We will put Polaris into the arms talks with the Soviet Union and hope to phase it out in multilateral negotiations...if the Russians … fail to cut their nuclear forces accordingly it would be a new situation that we could consider at that time.
The Times (25 May, 1983).
[Margaret Thatcher is] wrapping herself in a Union Jack and exploiting the services of our soldiers, sailors and airmen and hoping to get away with it. The Prime Minister who glories in slaughter...is at this very moment lending the military dictatorship in Buenos Aires millions of pounds to buy weapons, including weapons made in Britain, to kill British servicemen with, and that is an act of stupefying hypocrisy.
Healey was forced to retract this statement and claimed he had meant to say "conflict" rather than "slaughter". (The Guardian, 2 June, 1983).

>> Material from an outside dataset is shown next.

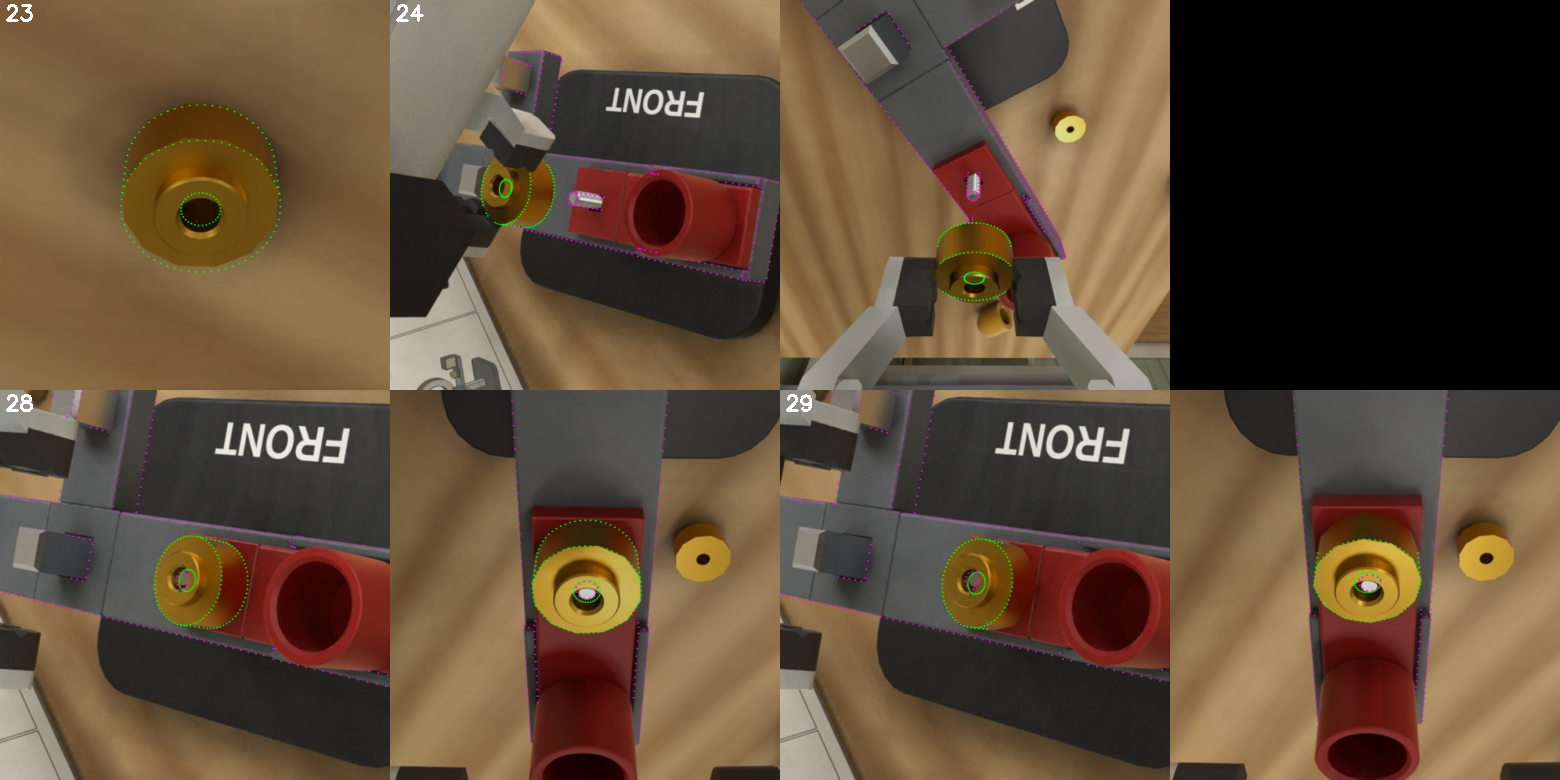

What almost halved the support for the Labour Party was the feeling that it has lost its traditional common sense and its humanity to a new breed of sectarian extremism.
On the 1983 general election (The News of the World, 19 June, 1983).
So long as the Soviet Union has nuclear weapons there have to be nuclear weapons somewhere in NATO to deter them from using them.
The Tribune (28 March, 1986).
The reason we were defeated in so far as defence played a role is that people believe we were in favour of unilaterally disarming ourselves. It wasn't the confusion. It was the unilateralism that was the damaging thing.
Explaining Labour's defeat in the 1983 election in an interview in Marxism Today (April, 1986).
He has never been a Minister, lacks experience, and people know it. In troubled times, the electorate looks for a strong leader and Mrs Thatcher is seen as one.
The US, whether we like it or not, has nuclear weapons. The US is a member of NATO. Possession by the US of nuclear weapons is obviously a deterrent.
The London Standard (30 September, 1986).
No. Absolutely not. I think that the Russians are praying for a Labour victory...praying is perhaps an unfortunate choice of words. I think that they would much prefer a Labour government and that the idea that they would prefer a Tory government, I think is utter bunkum, and they [the Soviets] authorized me to say so.
Answering a suggestion that the Soviets would prefer a Conservative government led by Margaret Thatcher than a Labour government headed by Neil Kinnock at a press conference in Moscow after a meeting with Anatoly Dobrynin (11 May, 1987).
E. B. Geelhoed, Margaret Thatcher: In Victory and Downfall, 1987 and 1990 (Greenwood, 1992), pp. 120-1.